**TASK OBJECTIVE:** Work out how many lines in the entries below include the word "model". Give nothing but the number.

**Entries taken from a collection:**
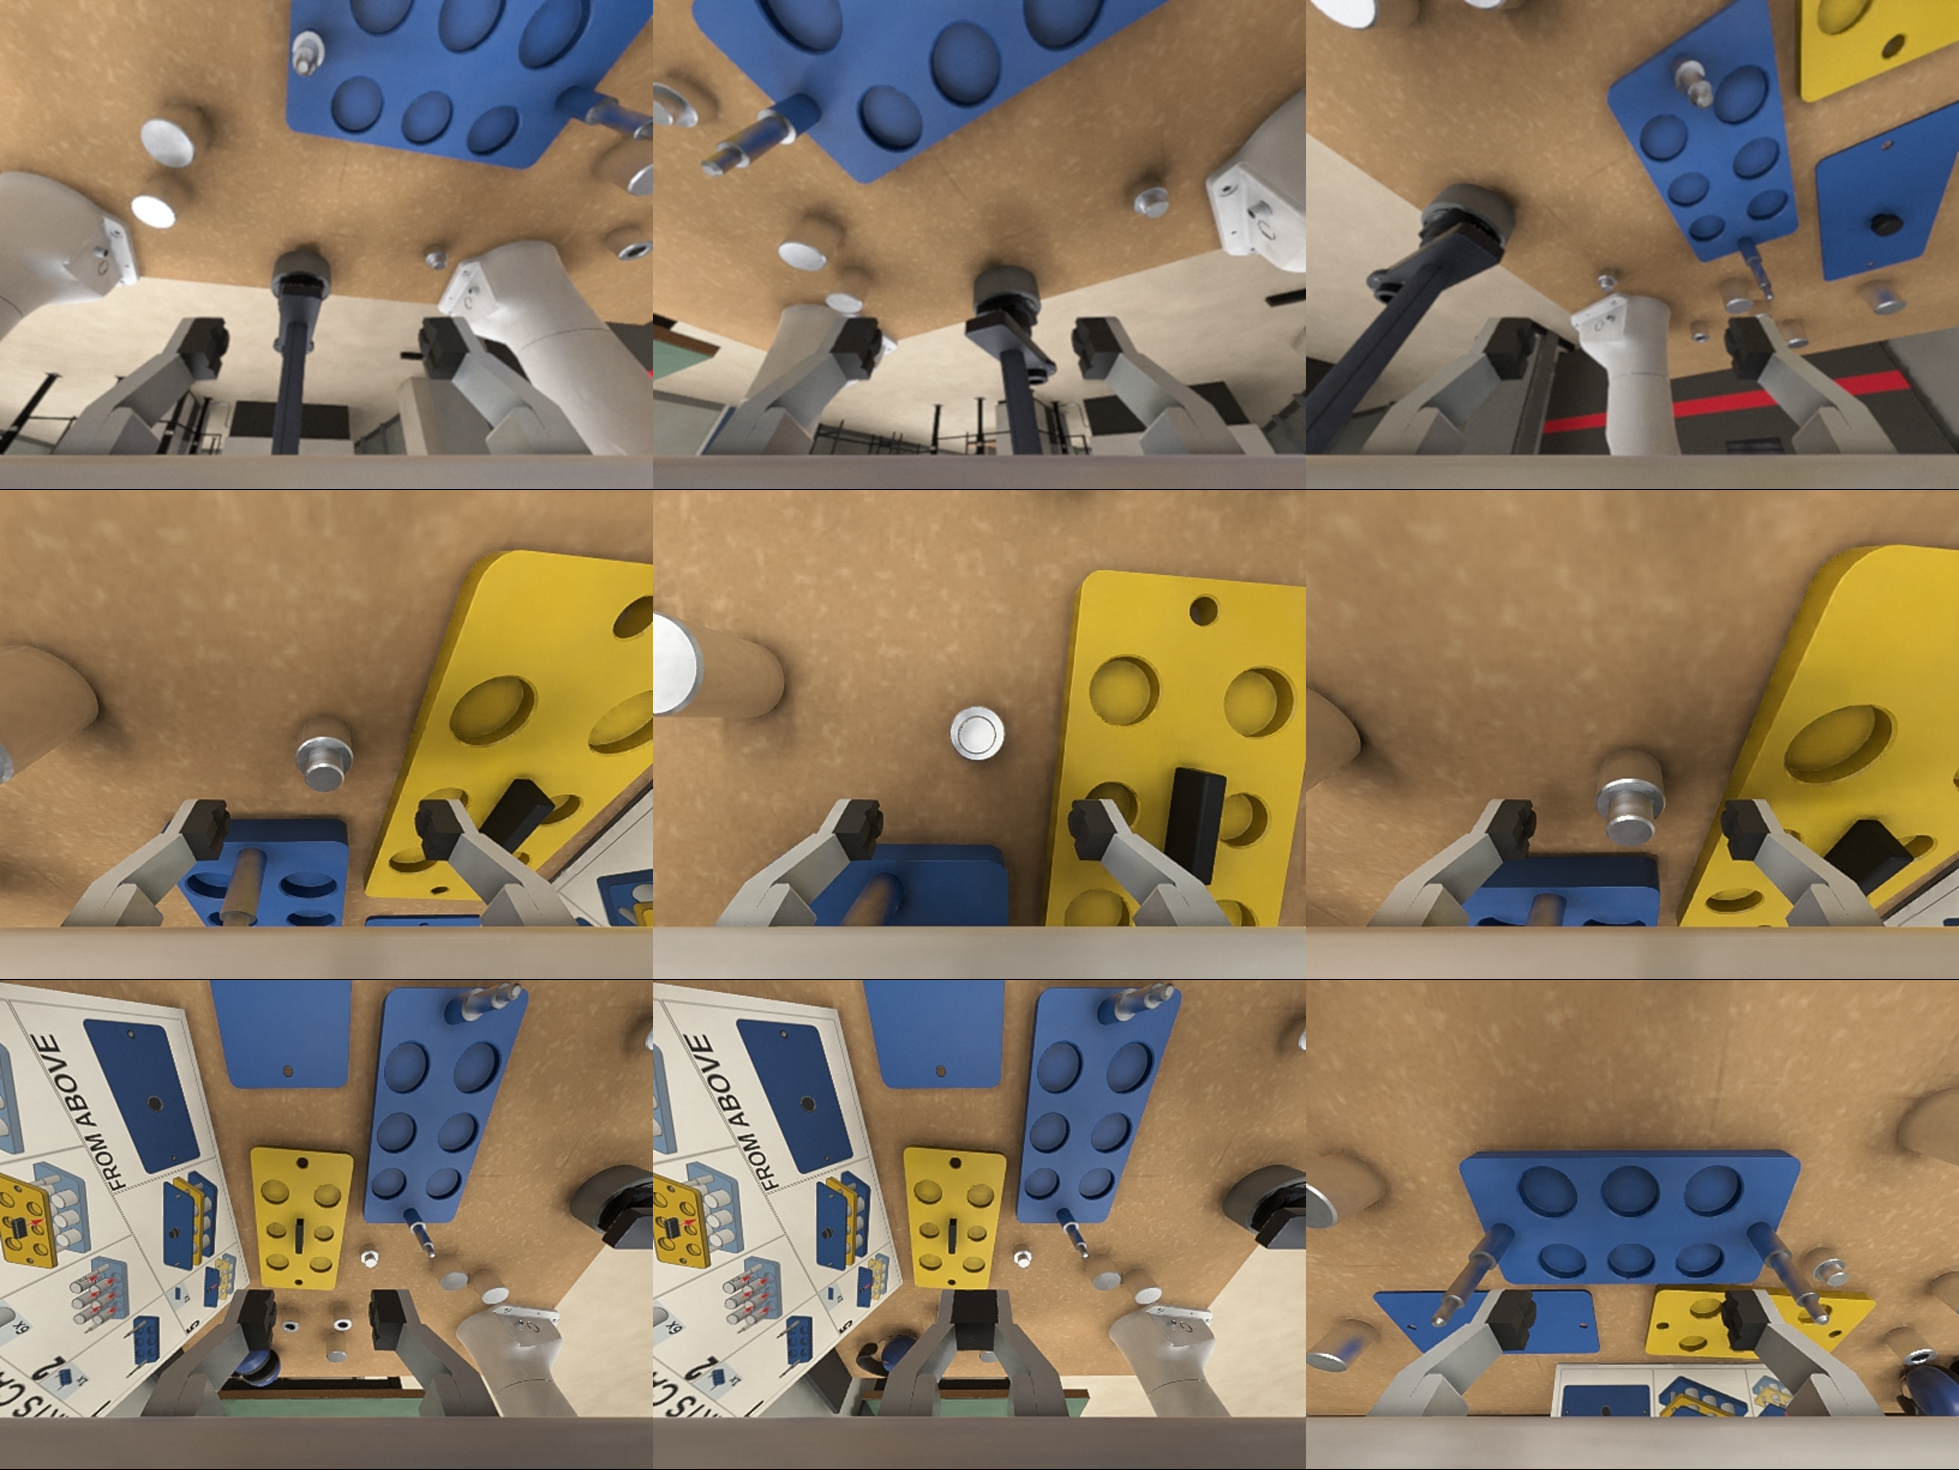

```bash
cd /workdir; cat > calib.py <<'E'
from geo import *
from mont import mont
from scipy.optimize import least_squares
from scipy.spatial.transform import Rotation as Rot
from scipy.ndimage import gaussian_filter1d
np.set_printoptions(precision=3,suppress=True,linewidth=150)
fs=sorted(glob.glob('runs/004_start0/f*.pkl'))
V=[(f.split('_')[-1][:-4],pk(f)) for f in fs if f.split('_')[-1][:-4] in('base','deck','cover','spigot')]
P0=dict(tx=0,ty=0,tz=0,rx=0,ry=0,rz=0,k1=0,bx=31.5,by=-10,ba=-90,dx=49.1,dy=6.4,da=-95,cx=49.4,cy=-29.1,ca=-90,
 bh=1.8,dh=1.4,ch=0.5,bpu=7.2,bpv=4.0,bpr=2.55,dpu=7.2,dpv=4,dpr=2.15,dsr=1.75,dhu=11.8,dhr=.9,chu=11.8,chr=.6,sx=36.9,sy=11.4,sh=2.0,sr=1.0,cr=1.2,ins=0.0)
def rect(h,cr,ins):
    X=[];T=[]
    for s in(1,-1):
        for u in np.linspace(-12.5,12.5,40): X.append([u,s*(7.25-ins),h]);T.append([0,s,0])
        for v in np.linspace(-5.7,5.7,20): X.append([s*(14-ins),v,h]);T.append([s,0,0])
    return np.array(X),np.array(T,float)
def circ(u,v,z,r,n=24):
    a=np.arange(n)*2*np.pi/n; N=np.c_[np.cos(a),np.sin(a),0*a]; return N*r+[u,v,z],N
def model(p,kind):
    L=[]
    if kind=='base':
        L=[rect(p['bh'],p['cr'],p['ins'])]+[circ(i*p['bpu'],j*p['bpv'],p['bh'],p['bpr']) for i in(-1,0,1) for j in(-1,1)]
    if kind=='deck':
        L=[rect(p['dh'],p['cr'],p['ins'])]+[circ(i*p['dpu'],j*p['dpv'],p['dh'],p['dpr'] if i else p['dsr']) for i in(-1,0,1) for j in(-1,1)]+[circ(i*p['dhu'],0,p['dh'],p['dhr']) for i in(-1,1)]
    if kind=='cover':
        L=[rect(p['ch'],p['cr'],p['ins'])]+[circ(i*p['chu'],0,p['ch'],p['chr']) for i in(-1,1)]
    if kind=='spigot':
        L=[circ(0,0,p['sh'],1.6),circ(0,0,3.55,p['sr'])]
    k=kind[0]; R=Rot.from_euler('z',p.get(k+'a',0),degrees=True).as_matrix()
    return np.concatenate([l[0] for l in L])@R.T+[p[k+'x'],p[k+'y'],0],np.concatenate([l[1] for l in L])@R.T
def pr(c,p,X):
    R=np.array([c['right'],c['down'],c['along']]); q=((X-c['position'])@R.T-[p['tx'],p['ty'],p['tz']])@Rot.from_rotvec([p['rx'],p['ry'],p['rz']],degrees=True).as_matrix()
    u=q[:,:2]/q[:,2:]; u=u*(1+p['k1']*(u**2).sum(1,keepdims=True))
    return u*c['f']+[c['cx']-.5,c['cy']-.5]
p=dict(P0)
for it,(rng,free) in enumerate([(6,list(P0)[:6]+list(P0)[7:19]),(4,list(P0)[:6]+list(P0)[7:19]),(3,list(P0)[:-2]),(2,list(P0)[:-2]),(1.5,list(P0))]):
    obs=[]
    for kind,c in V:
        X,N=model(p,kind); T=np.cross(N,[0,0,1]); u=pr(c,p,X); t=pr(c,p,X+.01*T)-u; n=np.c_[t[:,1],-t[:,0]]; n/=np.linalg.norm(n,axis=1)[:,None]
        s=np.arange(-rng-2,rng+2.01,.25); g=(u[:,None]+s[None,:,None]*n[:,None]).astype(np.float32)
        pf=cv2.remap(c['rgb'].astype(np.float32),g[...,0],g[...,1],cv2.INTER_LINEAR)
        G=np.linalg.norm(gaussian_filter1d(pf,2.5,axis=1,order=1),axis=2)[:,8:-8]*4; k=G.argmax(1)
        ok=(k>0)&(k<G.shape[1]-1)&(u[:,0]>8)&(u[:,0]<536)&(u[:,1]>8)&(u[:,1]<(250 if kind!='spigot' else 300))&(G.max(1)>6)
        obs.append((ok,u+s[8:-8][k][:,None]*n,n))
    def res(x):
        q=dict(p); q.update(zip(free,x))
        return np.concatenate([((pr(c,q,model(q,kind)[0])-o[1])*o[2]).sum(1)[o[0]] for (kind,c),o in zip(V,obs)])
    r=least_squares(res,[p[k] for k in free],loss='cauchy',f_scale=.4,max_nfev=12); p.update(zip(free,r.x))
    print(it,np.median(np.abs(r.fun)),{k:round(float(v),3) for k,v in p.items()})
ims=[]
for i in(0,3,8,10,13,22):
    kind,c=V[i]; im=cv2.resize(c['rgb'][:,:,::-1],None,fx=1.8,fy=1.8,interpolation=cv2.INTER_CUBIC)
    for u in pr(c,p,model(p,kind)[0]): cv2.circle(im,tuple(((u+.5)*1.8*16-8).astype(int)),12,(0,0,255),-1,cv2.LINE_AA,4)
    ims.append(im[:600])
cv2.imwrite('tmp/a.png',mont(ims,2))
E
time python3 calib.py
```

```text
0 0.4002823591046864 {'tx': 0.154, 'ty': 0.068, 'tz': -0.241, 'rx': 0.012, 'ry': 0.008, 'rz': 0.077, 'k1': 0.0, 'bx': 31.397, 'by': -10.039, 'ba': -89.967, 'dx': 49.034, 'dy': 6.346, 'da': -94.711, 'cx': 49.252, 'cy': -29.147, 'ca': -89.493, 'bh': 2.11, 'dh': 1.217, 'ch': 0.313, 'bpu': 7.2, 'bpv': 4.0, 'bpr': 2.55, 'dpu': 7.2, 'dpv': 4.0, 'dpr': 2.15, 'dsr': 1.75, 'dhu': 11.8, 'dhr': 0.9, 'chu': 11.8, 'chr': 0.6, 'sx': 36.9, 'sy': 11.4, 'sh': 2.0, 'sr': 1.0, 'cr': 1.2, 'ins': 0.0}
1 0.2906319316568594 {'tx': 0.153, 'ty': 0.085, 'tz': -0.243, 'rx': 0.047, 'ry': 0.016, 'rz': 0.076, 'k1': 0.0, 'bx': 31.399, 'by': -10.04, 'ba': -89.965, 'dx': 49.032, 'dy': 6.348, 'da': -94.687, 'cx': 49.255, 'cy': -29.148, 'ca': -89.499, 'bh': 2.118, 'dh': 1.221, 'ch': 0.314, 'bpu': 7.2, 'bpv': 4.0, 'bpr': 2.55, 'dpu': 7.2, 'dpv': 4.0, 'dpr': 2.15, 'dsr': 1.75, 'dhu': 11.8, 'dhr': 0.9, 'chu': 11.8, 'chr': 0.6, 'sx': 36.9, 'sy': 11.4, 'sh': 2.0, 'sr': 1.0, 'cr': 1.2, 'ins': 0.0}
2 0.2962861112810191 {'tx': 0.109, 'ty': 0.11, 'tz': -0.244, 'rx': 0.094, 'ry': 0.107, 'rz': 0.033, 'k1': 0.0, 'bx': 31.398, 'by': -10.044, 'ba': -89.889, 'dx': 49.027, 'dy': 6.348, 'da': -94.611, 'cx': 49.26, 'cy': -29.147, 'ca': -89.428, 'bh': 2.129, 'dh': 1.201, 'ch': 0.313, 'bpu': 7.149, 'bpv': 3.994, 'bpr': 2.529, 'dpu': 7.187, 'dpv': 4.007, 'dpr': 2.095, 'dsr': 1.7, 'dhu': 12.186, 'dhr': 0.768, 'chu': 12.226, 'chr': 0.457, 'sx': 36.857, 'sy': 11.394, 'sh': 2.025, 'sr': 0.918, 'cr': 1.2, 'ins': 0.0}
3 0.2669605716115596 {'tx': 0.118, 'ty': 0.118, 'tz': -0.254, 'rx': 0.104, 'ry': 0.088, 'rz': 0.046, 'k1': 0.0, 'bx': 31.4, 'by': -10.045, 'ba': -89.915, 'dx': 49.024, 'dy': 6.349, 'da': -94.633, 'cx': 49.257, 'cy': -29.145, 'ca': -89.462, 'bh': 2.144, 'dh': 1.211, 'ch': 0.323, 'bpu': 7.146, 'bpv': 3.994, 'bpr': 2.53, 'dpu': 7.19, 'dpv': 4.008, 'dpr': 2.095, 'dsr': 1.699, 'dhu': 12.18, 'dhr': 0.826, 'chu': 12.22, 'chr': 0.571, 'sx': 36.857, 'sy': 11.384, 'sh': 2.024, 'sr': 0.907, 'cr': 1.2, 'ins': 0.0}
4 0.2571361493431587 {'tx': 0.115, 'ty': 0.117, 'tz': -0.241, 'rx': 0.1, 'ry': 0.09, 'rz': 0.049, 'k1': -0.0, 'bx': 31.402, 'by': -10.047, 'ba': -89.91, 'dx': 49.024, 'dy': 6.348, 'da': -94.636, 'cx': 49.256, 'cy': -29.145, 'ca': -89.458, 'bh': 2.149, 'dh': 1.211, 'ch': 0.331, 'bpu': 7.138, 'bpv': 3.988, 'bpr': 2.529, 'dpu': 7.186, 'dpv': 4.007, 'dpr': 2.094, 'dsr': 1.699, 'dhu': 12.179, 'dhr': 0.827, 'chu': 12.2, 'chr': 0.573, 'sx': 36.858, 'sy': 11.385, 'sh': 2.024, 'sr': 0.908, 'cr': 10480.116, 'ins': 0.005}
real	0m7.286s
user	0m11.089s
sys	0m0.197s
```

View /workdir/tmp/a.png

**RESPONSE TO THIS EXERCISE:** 4